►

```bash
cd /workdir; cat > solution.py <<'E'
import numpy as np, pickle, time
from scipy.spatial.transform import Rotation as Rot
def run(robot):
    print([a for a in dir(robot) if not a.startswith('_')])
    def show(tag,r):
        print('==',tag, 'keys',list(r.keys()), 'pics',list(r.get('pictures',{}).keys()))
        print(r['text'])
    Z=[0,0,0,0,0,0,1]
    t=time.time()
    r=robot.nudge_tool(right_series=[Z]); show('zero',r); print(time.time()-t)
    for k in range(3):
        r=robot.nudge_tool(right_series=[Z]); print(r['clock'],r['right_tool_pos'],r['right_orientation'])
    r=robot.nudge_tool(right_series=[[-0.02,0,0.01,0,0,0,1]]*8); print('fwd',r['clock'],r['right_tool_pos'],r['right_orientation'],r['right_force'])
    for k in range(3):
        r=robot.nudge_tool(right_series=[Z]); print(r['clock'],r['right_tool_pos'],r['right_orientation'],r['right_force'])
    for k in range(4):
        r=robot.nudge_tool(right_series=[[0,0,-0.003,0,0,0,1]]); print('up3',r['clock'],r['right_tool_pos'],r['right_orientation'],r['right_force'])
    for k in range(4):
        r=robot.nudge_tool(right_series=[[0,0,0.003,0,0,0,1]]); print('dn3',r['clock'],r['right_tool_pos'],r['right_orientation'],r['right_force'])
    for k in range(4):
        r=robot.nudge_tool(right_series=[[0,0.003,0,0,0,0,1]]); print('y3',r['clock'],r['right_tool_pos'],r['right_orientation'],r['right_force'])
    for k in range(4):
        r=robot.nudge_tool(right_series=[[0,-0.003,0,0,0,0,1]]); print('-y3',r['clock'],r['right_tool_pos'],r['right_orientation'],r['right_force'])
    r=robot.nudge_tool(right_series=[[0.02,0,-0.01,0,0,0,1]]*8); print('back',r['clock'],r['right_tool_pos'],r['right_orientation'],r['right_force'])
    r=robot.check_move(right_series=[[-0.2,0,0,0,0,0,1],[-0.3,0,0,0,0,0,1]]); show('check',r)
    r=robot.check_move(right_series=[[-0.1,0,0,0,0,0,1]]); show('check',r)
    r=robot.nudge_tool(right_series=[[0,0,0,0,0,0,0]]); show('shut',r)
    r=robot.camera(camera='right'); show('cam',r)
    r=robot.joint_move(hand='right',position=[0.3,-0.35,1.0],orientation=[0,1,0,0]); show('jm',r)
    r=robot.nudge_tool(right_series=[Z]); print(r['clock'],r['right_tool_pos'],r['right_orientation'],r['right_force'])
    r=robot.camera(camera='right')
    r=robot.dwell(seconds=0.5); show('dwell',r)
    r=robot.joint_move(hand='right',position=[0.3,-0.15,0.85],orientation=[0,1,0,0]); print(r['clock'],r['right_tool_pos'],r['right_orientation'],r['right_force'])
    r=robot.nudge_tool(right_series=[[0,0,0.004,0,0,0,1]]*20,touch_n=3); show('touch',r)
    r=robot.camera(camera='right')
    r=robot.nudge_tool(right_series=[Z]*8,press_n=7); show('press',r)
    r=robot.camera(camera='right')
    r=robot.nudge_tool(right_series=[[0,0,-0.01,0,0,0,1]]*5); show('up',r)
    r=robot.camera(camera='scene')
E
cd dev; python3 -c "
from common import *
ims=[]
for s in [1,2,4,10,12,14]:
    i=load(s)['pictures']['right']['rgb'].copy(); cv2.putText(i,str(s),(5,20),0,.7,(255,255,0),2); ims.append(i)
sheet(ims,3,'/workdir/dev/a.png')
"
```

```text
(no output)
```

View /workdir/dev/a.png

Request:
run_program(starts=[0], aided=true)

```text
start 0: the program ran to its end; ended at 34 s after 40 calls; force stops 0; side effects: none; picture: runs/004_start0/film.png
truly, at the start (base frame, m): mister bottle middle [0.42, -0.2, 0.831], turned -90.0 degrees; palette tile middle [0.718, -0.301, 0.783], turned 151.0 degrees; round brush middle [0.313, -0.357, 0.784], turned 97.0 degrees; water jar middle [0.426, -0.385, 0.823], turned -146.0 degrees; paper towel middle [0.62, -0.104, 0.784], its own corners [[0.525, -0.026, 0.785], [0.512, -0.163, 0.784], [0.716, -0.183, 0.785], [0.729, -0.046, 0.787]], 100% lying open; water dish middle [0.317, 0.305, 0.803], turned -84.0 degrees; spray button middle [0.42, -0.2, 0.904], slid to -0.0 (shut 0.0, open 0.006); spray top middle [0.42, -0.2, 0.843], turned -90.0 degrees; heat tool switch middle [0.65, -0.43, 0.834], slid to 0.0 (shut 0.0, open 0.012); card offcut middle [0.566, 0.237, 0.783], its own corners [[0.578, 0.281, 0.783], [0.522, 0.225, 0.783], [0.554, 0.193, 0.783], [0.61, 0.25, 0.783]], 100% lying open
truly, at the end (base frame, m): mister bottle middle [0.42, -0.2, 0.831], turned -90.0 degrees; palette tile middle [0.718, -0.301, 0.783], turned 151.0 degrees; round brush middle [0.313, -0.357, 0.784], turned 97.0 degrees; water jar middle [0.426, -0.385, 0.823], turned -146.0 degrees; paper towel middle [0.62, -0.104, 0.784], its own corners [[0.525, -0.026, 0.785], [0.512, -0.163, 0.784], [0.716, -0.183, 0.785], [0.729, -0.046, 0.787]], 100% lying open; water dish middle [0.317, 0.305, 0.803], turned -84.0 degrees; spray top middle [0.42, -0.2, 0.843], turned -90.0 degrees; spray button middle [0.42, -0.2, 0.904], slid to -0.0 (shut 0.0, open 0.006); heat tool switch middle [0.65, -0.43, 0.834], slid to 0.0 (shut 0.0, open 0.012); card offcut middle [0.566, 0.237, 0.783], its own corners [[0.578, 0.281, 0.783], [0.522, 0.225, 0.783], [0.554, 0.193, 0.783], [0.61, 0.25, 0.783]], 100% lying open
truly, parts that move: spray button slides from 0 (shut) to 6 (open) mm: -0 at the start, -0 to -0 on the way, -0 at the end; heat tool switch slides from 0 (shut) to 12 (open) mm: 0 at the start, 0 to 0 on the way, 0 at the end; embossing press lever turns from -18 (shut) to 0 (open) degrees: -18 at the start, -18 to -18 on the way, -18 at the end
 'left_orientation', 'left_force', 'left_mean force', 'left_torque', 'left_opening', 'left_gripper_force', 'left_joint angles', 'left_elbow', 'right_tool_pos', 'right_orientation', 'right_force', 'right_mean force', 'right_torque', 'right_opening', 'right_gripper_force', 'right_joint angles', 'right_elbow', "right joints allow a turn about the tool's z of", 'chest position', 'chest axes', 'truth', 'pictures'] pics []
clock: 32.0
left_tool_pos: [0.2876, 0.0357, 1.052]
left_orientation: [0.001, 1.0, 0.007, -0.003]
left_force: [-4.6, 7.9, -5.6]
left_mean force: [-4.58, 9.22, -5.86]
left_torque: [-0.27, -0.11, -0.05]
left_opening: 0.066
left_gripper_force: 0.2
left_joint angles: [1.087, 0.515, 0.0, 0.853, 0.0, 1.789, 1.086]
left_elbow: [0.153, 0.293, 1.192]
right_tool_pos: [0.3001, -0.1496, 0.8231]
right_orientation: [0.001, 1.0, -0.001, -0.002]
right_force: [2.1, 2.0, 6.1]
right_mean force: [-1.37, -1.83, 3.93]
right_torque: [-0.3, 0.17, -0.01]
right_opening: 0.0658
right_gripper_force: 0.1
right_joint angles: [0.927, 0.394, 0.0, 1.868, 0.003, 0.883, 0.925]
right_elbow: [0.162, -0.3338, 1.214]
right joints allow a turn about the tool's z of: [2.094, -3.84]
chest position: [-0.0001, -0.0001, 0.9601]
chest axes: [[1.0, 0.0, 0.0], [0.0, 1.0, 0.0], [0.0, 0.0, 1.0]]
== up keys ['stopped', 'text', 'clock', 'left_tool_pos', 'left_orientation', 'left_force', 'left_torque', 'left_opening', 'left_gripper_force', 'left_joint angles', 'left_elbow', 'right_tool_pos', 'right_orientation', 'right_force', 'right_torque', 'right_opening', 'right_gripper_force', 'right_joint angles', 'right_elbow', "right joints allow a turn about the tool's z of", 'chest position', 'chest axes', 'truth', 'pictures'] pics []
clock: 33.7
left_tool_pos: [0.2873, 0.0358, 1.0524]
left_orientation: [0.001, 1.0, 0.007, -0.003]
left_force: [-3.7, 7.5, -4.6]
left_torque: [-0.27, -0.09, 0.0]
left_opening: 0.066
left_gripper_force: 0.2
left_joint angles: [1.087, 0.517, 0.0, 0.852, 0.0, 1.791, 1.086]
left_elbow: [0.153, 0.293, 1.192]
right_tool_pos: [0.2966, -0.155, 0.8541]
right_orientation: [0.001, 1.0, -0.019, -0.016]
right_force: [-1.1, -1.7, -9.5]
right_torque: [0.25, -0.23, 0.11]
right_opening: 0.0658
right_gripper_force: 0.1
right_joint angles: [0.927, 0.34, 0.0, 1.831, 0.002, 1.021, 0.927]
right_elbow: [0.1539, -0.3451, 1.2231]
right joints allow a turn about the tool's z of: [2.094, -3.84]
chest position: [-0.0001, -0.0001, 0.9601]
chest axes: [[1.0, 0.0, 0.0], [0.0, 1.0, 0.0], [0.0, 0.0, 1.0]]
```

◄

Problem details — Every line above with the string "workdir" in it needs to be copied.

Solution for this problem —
cd /workdir; cat > solution.py <<'E'
sheet(ims,3,'/workdir/dev/a.png')
View /workdir/dev/a.png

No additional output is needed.